資金がなくても不動産投資は開始できる? 利用できる融資を解説

不動産投資向けのローンを紹介

お金がない、または、足りない状態で、ローンを利用しつつ不動産投資を始めることは可能でしょうか?

それは「開始できる」が答えとなります。

資金がない状態で不動産投資を開始したい方や、資金を上回る額の投資用の物件を購入したい方へ向けて、不動産投資で利用できるローンや、金利や借入限度額などをご紹介しましょう。

1. 不動産投資で使えるローンは、アパートローンとプロパーローン

融資を受けつつ不動産投資を始めることは可能で、その際は、アパートローンやプロパーローンと呼ばれる、不動産投資向けのローンを利用するのが一般的です。

以下に、それぞれのローンの特徴をご紹介します。

アパートローン

アパートローンとは、個人で不動産投資を行いたいと希望する方へ向けて、投資用の不動産を購入する資金を賄うために貸し出される融資です。
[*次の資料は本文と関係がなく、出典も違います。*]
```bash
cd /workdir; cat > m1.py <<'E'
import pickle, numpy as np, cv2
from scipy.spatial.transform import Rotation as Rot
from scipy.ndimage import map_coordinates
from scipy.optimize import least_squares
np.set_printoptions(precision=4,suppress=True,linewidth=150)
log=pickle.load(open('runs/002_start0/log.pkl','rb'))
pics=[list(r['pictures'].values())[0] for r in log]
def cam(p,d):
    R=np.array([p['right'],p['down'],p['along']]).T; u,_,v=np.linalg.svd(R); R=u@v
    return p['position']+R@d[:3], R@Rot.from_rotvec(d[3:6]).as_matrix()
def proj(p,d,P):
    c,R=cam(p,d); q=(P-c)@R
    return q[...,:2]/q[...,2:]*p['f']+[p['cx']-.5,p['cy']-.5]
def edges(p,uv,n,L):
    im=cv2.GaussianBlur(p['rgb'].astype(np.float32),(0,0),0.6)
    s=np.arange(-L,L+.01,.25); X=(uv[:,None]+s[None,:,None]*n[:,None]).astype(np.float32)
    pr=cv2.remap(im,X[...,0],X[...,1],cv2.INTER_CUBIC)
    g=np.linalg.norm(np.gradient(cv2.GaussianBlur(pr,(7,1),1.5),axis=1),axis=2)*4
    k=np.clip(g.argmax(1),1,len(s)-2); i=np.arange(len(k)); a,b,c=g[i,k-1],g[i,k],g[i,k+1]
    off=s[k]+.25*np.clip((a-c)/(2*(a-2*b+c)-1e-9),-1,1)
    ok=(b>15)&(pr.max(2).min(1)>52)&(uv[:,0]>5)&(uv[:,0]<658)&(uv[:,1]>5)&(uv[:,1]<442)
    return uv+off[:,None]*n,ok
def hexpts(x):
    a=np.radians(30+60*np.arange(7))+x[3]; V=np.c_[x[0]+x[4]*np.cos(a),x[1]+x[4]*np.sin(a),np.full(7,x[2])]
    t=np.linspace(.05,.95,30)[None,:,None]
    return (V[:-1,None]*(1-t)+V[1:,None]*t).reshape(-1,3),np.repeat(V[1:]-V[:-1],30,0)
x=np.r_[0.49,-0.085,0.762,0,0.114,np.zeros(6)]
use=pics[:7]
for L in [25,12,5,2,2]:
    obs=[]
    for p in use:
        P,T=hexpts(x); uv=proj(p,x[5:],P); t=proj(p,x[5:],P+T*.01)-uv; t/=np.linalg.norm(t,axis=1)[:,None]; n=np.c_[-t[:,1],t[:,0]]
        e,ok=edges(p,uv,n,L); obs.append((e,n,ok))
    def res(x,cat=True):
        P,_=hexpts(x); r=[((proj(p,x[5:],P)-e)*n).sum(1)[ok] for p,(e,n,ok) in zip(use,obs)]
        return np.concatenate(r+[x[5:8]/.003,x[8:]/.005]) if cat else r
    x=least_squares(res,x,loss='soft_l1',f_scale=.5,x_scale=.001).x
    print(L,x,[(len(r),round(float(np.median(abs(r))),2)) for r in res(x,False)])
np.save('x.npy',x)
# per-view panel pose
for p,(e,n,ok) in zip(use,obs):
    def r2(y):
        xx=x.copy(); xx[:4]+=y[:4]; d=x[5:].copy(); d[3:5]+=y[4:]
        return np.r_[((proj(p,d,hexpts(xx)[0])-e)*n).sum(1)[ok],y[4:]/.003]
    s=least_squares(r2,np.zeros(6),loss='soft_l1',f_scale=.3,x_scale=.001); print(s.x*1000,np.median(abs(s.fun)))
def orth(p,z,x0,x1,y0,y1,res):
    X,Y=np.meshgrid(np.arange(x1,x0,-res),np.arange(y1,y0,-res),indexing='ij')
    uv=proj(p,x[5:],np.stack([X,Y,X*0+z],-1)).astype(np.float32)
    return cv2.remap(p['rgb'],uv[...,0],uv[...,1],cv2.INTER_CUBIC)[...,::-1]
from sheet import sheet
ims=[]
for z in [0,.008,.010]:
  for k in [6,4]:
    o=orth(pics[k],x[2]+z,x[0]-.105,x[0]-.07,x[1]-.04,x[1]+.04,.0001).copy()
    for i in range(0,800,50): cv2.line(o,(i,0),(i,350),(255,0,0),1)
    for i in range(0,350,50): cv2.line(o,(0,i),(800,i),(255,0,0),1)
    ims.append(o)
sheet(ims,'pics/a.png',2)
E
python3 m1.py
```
アパートローンは、主に都市銀行、地方銀行、ノンバンクなどで実施されているパッケージローン(金利などが定められている商品化されたローン)で、一定以上の年収があるなどの条件を満たすことにより利用できます。

なお、アパートローンは、不動産ローンやマンションローンなどと呼ばれることがあるため、注意してください。

プロパーローン

プロパーローンとは、個人や法人を問わず、事業として不動産投資を行いたい方へ向けて貸し出される融資です。

プロパーローンは、主に都市銀行、地方銀行、信用金庫などで実施されているオーダーメイドローン(状況に応じて金利などが定められるローン)で、アパートローンより審査が通りにくいものの、事業向けだけに、高額な資金が貸し出されるという特徴があります。

個人の方にはアパートローンが、事業者にはプロパーローンがお勧め

 

2. 金利や借入限度額、審査の通りやすさは、金融機関により異なる

アパートローンやプロパーローンを利用すれば、資金がない状態や足りない状態でも、不動産投資を行うことが可能です。

そして、それらのローンは、都市銀行、地方銀行、信用金庫、ノンバンクなどで利用できますが、利用する金融機関により、金利や融資限度額に差があります。

以下に、アパートローンやプロパーローンを実施する金融機関による、金利や融資限度額の差、審査の通りやすさをご紹介しましょう。

金融機関による、不動産投資用ローンの金利などの差

  金利 借入限度額 審査の通りやすさ
都市銀行 1%程度 年収の15倍程度まで
地方銀行 1.5%~3.5%程度 年収の20倍程度まで
信用金庫 1.5%~3.5%程度 年収の20倍程度まで
ノンバンク 3.5%~5%程度 年収の30倍程度まで

以上がアパートローンやプロパーローンを実施する金融機関における、金利や借入限度額の差で、都市銀行は金利が低いものの審査が厳しく、ノンバンクは金利が高いものの審査が易しいという特徴があります。

3. 不動産投資は、高額な不動産を購入したほうが収益が大きい

資金がない状態や、資金を上回る投資用の不動産を購入したいと希望する方へ向けて、不動産投資を行う際に利用できるローンの種類などをご紹介しました。

不動産投資には、レバレッジ効果という用語があり、手持ちの資金だけで家賃収入が低い不動産を購入するより、融資を受けつつ家賃収入が高い不動産を購入したほうが、大きな収益をあげることができるとされます。( レバレッジ効果については「不動産におけるレバレッジとは? レバレッジの旨味とリスク」で詳しく解説しています)

そのため、資金が足りない状態で不動産投資を始めたいと希望する場合は、前向きにローンの利用を検討したほうが良いかもしれません。

ご紹介した内容が、皆様に役立てば幸いです。